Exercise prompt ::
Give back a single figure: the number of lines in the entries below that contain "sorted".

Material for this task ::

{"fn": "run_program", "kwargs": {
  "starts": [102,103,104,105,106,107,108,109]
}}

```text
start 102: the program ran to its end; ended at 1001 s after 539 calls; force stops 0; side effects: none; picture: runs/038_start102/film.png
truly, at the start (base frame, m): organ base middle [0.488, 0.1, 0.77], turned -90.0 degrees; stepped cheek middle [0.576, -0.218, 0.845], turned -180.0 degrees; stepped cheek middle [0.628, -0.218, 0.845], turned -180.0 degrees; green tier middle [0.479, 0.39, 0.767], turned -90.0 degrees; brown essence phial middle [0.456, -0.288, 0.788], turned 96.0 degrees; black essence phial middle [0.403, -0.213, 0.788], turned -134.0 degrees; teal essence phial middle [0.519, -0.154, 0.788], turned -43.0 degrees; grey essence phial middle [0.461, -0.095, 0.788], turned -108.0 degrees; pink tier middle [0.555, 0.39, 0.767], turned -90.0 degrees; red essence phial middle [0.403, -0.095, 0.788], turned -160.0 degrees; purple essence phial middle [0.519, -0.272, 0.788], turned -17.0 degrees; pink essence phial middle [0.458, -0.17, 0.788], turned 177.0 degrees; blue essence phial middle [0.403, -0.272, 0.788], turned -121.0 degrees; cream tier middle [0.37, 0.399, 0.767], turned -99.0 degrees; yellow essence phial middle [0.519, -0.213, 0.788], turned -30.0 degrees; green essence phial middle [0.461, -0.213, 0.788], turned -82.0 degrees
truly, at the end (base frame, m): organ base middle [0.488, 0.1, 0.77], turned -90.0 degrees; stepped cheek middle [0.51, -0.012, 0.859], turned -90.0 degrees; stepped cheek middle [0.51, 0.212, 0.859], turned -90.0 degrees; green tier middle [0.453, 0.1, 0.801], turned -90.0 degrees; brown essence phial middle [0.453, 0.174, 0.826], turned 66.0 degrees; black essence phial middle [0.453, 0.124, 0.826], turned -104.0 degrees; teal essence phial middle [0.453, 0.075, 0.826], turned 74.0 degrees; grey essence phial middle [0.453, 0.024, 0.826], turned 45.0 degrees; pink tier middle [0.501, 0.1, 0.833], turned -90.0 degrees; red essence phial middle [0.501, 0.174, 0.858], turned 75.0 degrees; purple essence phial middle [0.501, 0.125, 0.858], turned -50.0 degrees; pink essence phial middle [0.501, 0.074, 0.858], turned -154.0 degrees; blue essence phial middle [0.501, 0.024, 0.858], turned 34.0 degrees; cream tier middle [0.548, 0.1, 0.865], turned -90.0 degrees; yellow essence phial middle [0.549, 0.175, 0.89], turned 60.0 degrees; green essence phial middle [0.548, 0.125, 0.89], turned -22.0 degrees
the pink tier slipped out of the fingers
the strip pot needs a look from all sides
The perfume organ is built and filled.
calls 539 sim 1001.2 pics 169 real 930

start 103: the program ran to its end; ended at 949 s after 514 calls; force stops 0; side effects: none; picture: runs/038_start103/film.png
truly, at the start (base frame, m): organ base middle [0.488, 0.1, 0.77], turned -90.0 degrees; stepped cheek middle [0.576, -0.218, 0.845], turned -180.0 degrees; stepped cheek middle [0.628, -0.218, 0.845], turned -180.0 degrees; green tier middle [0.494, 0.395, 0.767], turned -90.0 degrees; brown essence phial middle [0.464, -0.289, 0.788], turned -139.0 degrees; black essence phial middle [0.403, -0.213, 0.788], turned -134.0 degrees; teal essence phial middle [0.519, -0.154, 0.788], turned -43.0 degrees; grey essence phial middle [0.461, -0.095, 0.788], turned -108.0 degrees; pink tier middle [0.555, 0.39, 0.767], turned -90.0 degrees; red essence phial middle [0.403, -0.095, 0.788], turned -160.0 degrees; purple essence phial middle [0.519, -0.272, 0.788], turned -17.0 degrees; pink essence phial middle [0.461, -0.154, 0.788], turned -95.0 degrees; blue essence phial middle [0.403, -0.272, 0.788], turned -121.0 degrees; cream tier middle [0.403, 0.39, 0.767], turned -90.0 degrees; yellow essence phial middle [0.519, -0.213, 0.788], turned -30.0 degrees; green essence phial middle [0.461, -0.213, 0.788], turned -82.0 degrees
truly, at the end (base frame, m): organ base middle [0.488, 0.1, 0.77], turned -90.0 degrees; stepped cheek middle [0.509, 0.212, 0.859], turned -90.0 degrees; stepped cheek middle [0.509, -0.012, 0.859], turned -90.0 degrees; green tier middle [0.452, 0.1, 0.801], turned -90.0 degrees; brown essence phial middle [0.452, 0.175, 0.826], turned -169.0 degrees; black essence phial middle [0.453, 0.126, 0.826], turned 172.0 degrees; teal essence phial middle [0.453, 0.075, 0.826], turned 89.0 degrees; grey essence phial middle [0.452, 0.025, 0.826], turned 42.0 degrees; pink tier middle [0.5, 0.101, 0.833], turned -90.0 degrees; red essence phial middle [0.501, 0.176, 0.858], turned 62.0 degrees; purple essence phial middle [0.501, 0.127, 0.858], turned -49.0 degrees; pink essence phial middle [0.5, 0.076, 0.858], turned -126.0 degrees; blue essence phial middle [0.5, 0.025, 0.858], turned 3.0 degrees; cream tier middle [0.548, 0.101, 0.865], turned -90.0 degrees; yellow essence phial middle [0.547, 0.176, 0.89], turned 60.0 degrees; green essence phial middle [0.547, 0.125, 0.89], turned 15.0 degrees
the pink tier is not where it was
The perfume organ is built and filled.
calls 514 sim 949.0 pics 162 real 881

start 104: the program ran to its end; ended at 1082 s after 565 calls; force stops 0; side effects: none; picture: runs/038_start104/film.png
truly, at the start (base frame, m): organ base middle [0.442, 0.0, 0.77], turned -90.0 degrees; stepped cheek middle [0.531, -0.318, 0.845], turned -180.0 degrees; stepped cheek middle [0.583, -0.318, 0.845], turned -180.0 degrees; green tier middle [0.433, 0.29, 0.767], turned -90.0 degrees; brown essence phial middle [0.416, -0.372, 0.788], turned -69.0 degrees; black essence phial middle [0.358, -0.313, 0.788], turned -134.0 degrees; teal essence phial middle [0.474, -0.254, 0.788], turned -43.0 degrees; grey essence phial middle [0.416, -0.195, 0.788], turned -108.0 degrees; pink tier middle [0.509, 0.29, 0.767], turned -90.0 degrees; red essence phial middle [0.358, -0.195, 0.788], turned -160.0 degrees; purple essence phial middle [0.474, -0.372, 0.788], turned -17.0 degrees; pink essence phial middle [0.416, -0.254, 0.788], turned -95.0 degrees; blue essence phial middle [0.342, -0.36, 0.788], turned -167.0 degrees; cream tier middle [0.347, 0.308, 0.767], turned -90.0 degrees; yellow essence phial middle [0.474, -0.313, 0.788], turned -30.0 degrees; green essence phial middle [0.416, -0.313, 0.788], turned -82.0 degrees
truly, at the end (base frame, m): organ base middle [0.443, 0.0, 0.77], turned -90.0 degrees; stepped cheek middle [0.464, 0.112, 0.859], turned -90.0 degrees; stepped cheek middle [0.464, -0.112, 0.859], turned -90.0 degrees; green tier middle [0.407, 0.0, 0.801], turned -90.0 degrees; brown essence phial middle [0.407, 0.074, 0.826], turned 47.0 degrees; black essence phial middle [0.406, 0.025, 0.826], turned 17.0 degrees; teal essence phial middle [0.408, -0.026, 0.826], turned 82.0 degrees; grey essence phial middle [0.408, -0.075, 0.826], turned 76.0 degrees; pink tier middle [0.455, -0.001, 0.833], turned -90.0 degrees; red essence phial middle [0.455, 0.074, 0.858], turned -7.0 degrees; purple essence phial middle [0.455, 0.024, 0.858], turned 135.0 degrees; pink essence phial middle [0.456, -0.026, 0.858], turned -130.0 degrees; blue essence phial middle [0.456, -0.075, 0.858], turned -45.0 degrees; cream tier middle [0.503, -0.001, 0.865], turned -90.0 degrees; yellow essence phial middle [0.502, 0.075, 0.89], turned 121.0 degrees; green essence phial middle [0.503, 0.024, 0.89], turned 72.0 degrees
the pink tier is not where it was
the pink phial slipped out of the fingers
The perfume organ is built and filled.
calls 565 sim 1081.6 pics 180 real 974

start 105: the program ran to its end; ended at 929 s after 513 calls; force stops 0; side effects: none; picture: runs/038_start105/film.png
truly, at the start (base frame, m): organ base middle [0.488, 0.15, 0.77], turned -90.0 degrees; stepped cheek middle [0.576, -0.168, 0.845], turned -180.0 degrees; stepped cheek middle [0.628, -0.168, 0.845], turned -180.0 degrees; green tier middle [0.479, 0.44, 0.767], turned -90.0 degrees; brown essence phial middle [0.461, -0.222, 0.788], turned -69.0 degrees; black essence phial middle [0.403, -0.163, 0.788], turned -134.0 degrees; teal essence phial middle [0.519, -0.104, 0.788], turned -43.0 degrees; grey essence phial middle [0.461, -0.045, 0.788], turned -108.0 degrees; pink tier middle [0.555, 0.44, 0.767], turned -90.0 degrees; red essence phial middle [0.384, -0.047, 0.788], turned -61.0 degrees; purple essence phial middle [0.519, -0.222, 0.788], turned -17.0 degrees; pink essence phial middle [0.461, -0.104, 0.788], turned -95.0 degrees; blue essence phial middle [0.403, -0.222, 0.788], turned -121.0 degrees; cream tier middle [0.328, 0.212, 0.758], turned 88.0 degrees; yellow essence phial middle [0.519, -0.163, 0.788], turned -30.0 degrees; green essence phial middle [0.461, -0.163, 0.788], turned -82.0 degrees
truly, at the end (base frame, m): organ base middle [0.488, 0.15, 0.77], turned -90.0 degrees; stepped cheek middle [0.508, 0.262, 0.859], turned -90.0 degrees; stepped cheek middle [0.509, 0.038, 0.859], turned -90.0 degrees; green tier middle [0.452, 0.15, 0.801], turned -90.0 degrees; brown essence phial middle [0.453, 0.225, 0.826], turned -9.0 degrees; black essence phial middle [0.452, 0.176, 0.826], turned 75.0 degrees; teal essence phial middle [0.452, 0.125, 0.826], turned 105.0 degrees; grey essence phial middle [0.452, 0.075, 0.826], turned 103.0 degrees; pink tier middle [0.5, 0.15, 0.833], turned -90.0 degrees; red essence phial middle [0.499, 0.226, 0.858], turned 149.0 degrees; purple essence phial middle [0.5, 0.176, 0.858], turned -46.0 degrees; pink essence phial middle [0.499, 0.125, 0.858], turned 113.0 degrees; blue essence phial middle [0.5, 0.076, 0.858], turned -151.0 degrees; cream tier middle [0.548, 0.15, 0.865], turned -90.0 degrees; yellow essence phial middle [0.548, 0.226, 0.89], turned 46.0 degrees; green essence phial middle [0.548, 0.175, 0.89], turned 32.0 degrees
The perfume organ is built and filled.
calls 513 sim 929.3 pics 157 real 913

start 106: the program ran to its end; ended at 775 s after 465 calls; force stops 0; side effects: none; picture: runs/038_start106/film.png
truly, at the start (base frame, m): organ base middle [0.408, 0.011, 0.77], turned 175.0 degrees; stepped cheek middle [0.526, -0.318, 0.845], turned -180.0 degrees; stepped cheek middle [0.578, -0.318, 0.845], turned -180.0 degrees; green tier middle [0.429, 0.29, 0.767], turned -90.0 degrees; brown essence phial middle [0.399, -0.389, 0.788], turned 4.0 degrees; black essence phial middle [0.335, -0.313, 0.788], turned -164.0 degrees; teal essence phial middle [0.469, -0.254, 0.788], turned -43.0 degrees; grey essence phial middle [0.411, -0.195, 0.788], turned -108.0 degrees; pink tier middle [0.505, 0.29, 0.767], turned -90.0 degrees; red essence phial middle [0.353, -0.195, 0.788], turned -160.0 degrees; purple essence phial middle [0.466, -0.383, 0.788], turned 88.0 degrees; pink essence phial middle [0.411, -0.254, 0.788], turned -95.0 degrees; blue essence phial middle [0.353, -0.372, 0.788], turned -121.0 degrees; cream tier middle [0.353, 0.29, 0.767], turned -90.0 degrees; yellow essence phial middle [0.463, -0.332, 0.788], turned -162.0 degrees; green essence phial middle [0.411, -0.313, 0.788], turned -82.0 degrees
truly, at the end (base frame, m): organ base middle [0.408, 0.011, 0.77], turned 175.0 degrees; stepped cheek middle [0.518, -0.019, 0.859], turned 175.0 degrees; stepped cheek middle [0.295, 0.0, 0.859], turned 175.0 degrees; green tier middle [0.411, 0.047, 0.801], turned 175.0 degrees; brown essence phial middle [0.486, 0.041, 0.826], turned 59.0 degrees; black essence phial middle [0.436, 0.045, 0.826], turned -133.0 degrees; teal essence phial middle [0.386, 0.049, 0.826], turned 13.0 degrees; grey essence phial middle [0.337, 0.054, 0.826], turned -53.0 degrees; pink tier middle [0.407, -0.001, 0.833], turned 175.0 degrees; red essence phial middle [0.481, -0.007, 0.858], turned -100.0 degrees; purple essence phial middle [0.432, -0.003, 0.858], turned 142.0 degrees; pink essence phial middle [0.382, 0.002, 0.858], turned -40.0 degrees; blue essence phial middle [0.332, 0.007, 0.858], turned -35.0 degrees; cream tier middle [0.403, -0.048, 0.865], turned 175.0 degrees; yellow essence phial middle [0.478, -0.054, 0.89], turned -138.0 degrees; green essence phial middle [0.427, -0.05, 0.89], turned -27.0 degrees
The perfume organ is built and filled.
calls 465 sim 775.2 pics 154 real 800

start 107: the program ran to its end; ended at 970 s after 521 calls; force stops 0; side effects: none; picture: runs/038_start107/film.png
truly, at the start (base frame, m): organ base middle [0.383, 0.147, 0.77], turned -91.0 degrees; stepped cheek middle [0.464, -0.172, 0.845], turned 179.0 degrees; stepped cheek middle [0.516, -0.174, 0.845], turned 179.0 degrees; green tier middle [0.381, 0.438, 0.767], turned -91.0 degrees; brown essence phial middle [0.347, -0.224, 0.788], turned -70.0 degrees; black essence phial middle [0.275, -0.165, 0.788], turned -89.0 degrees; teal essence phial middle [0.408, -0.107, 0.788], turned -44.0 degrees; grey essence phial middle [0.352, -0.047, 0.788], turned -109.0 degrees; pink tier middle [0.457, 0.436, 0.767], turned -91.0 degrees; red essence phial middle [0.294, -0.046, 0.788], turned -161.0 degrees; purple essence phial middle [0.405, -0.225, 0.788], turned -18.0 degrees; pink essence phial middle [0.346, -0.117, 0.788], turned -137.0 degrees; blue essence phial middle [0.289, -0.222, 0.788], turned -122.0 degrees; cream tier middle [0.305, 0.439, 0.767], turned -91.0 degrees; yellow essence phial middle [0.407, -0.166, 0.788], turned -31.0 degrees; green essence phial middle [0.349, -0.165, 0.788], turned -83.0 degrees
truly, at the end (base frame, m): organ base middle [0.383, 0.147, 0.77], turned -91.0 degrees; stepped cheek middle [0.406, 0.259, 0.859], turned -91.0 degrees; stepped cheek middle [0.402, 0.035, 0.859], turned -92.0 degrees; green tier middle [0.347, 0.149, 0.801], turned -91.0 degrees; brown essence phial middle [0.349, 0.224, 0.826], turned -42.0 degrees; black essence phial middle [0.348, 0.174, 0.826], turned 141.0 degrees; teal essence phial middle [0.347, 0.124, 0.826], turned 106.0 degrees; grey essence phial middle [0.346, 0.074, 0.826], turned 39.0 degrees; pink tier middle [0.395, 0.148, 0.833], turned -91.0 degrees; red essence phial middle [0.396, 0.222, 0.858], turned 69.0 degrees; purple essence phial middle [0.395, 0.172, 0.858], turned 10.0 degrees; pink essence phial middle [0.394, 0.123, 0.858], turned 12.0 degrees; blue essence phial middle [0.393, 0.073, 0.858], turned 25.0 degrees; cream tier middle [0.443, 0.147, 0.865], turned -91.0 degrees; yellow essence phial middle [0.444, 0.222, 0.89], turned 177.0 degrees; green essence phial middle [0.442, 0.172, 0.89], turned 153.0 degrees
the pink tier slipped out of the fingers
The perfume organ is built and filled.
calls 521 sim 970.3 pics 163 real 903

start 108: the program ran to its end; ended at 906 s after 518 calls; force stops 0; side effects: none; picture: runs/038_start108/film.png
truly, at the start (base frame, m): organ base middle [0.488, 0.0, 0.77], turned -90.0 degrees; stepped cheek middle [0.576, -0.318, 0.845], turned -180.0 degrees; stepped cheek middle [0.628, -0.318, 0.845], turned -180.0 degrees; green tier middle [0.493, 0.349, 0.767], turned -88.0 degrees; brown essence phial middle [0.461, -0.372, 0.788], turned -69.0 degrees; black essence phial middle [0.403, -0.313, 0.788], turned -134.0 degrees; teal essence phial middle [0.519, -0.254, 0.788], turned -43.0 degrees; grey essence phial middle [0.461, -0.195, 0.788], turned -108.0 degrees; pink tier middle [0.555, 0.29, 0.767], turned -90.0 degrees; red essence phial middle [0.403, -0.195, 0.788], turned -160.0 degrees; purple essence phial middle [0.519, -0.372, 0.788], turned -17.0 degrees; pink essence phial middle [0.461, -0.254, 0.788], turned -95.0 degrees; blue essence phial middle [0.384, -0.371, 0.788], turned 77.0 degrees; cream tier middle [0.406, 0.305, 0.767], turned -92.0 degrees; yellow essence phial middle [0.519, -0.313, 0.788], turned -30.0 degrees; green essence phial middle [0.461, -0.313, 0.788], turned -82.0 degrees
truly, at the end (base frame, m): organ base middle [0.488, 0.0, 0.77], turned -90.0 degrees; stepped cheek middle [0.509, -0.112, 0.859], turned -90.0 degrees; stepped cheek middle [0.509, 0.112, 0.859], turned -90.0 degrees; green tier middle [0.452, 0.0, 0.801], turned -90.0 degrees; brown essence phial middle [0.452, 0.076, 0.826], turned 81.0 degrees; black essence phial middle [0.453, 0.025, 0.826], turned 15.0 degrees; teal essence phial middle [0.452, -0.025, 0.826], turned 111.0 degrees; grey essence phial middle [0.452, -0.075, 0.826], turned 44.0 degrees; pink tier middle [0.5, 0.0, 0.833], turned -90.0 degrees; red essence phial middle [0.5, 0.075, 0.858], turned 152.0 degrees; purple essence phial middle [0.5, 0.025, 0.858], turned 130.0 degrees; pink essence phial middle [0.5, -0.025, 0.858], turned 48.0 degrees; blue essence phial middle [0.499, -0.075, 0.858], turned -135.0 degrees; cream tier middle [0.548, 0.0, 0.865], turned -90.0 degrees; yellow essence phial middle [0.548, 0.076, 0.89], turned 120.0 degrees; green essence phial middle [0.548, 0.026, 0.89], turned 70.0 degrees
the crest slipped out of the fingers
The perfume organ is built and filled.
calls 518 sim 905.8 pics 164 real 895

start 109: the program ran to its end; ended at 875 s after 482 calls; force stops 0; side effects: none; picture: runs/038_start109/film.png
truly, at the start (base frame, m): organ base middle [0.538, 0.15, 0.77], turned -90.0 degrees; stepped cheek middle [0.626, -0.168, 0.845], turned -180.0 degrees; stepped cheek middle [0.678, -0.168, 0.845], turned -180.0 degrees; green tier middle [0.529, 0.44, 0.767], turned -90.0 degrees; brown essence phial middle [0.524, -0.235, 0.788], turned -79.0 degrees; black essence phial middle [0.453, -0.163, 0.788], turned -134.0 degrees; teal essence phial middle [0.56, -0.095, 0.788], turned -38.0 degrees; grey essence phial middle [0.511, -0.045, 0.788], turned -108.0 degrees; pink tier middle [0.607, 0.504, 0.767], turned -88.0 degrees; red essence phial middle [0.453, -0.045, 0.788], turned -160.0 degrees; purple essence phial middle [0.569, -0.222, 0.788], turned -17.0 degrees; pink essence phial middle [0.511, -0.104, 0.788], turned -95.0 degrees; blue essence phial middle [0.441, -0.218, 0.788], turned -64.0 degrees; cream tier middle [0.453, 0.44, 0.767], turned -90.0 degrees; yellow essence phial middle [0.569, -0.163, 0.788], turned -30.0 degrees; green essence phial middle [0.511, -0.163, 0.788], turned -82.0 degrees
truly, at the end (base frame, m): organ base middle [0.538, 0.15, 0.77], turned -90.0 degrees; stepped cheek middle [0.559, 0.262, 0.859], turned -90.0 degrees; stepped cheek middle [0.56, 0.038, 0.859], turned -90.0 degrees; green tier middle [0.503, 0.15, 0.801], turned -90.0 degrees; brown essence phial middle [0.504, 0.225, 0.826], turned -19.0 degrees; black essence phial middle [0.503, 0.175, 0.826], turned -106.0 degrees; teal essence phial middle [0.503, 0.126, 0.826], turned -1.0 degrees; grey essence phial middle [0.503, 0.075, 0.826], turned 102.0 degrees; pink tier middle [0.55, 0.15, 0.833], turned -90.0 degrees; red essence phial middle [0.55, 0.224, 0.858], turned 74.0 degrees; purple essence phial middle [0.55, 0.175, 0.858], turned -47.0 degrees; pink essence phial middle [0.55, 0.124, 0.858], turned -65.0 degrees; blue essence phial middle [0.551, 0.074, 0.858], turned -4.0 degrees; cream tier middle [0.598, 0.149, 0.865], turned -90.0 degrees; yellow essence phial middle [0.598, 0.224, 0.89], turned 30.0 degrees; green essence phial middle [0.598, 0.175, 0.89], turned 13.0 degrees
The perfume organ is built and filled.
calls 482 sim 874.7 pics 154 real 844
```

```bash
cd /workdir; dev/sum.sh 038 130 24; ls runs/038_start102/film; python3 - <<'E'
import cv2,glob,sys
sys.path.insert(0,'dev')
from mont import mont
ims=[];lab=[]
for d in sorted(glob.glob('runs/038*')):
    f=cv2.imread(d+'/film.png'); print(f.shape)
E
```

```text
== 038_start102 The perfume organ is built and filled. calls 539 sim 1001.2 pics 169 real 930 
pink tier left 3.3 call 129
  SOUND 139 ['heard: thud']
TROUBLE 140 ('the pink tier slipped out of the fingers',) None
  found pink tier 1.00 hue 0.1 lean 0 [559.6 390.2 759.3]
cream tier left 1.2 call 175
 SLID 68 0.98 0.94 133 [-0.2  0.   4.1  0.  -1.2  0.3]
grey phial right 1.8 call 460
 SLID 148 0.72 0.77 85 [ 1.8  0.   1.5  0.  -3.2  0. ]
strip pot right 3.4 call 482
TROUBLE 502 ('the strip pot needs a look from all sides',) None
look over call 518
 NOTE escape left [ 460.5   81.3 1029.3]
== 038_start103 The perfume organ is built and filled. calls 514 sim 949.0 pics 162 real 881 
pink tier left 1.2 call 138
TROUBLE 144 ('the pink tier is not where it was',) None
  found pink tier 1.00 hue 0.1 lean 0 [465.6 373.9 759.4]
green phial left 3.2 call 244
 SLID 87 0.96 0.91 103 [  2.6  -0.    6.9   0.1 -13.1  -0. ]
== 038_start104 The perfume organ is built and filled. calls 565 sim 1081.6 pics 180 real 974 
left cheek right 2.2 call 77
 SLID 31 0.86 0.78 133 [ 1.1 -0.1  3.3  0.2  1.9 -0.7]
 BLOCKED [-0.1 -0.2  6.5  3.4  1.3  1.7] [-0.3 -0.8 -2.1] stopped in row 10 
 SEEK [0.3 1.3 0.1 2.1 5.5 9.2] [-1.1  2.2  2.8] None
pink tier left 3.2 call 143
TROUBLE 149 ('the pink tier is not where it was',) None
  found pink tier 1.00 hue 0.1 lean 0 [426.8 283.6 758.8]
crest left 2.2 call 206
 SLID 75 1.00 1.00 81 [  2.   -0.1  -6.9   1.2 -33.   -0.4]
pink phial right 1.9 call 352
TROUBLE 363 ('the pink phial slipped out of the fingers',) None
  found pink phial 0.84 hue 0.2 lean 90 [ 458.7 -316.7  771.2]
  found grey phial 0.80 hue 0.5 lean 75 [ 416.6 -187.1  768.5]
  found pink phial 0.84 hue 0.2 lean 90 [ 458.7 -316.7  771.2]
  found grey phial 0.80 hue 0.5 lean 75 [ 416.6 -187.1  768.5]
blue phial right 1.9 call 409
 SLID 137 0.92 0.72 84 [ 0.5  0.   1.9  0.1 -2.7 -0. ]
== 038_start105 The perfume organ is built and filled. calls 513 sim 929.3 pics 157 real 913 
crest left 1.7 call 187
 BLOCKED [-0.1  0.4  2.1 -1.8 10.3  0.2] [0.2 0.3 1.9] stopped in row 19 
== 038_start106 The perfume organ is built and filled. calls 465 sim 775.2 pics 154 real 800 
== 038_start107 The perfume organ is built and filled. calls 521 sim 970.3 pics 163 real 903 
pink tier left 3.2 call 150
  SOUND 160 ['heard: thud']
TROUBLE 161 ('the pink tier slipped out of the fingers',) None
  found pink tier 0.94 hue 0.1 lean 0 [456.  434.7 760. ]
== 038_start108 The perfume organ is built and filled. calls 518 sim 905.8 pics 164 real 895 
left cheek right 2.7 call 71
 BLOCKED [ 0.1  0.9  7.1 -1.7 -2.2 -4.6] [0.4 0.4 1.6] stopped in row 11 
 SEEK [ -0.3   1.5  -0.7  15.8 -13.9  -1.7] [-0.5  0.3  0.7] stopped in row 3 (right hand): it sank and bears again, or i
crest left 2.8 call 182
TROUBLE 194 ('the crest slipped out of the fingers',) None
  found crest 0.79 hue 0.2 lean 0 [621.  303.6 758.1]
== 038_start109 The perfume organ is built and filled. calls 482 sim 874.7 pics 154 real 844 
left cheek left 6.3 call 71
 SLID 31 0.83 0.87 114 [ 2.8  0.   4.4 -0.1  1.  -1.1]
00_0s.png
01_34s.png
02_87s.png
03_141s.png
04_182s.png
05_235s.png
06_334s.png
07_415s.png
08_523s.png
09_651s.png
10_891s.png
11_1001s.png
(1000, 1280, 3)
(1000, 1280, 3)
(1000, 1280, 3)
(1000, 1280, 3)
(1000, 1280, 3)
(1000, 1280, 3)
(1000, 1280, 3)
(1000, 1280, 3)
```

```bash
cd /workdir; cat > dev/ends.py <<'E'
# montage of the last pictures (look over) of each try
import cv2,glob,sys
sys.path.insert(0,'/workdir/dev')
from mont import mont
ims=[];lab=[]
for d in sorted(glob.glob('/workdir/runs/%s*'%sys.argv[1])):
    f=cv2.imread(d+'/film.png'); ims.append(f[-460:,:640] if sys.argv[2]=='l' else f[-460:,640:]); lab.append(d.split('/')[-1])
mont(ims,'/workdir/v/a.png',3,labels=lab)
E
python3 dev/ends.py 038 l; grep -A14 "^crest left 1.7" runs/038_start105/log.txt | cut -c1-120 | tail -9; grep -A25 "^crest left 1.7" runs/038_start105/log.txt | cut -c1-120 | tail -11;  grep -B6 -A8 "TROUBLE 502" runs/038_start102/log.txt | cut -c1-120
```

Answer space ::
2